John 3:16 is often seen on signs, on billboards, and as a motivational or inspirational quote.  It's a message about our Christian faith.  God loves us so much he brought us Jesus, and by believing in Jesus we are given eternal life.

This scripture passage is also the opening verse before this Sunday's Gospel.  What does it really mean to believe in Jesus?  It's tempting to think that believing in Jesus is by affirming the belief statements of the creed and agreeing to the truths that Jesus existed and worked miracles and died and rose from the dead.  Accepting these truths are important but there is much more to believing.  Even on our best days we have encounters with sin -- in choosing to do wrong and failing to do good.

In the Gospel, John shares a keen observation about human sinfulness: Jesus is the light that has come into the world, but people prefer the darkness.
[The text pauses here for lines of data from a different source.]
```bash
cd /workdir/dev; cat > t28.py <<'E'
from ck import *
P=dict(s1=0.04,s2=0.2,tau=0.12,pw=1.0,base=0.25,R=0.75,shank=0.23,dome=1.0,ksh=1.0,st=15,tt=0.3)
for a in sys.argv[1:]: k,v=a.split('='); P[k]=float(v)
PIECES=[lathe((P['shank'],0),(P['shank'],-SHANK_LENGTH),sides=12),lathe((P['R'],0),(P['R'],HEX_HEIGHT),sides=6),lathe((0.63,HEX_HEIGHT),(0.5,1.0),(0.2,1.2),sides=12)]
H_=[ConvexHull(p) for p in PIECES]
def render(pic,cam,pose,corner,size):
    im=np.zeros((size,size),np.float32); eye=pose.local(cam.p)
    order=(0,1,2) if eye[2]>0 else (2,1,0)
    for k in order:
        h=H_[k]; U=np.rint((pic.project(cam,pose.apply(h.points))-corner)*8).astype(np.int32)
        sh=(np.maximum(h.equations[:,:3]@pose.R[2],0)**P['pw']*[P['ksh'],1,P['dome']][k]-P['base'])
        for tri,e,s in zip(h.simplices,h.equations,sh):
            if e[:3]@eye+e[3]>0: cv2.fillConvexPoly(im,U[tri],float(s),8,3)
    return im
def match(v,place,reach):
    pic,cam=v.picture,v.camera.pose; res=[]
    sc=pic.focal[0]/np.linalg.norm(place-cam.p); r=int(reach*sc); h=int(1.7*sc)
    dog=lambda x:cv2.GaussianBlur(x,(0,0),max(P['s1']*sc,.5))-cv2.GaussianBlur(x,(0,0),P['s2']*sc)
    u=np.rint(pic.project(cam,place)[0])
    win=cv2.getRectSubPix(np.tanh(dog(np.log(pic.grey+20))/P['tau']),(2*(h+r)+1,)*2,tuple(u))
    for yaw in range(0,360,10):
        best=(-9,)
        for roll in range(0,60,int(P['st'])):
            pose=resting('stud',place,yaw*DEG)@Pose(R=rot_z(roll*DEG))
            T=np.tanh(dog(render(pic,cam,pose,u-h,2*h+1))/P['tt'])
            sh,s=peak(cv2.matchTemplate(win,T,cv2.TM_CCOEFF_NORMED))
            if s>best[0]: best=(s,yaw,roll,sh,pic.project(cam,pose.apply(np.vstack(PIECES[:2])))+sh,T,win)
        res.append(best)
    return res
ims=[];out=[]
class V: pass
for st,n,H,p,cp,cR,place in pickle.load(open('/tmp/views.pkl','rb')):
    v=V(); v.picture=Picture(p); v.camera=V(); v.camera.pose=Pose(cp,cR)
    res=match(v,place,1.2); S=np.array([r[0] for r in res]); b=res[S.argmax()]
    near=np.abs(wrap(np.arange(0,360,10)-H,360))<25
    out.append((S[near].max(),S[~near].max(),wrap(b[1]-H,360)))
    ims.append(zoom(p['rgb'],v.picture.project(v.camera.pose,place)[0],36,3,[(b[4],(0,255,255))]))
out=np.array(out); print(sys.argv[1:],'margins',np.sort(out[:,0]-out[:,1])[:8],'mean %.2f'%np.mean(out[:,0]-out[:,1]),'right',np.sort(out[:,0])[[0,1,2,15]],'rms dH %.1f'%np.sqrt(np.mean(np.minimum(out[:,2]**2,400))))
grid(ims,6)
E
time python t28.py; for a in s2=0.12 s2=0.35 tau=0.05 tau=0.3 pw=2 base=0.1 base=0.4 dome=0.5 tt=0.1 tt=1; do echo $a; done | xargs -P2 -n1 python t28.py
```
We stay in the darkness and attempt to hide our sins, even from God.  We must come out of the darkness of our lives and into the light of Jesus.  Jesus came into the world to reveal our sins so that they may be forgiven.  This is Good News!  Jesus took our sins and lifted them up through the cross so that we may be forgiven and have eternal life.  If our hope is eternal life, we need the revealing light of Jesus each day.  To believe in Jesus means nothing less than to make his self-offering love part of our own lives through unselfish, thoughtful concern for others.  God has great love for us and shows us mercy that never ends.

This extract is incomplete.